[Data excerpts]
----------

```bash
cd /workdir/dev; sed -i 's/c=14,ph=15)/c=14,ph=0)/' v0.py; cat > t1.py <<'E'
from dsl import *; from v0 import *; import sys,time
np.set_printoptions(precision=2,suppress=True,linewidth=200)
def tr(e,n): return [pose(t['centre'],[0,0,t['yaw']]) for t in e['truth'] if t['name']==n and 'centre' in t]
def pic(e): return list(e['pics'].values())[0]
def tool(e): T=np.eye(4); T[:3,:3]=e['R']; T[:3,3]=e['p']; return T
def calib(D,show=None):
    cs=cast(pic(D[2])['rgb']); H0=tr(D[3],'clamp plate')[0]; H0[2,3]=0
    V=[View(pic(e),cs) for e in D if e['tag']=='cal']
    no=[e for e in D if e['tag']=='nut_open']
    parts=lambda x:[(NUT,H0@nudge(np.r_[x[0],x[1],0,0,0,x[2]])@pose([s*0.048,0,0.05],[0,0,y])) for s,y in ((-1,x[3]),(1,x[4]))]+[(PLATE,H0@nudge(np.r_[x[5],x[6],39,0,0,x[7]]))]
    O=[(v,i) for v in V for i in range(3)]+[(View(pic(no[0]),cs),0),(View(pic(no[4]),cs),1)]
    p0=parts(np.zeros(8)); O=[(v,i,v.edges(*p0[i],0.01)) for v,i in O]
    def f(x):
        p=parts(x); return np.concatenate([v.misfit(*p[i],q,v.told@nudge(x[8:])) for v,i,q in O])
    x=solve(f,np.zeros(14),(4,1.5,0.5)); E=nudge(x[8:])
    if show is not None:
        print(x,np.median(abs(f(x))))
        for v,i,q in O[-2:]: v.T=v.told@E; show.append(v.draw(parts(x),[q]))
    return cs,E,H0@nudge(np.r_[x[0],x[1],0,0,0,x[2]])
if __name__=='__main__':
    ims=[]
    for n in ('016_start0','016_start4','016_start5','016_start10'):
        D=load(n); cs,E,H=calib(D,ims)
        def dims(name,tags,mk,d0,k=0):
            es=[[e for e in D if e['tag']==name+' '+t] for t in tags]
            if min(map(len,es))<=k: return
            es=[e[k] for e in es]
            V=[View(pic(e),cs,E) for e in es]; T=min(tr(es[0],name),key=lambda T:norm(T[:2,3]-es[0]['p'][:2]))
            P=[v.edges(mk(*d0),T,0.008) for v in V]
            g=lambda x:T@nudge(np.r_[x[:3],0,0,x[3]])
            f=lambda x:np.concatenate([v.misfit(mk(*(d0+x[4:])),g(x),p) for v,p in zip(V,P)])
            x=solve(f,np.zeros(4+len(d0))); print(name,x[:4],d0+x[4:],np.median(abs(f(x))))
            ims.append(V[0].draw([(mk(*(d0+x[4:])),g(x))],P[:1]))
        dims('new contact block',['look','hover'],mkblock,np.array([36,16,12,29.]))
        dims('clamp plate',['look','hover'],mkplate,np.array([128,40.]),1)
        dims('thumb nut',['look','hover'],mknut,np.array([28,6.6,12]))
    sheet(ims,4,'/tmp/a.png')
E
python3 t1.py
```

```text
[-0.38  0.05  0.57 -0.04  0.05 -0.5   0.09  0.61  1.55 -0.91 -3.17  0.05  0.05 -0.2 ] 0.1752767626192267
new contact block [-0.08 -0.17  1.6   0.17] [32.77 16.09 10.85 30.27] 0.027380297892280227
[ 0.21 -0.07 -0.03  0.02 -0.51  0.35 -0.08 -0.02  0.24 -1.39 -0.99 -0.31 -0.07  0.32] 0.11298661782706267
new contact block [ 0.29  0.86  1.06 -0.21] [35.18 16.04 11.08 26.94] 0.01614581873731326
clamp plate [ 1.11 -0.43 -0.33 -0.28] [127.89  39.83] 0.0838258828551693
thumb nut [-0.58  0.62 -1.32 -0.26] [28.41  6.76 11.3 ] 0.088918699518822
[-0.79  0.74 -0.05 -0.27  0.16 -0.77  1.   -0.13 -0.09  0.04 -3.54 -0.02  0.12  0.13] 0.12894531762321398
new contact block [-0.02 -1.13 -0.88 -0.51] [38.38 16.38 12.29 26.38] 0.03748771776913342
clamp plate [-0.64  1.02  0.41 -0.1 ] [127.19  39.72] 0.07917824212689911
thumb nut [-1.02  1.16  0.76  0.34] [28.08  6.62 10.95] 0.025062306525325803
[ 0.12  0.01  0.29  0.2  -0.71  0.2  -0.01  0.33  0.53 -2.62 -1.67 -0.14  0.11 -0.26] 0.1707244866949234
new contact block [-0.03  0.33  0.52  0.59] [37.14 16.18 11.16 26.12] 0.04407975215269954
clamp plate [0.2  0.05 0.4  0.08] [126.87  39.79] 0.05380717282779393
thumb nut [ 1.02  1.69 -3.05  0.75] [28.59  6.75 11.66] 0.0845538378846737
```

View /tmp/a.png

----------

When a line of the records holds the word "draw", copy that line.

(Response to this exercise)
        for v,i,q in O[-2:]: v.T=v.told@E; show.append(v.draw(parts(x),[q]))
            ims.append(V[0].draw([(mk(*(d0+x[4:])),g(x))],P[:1]))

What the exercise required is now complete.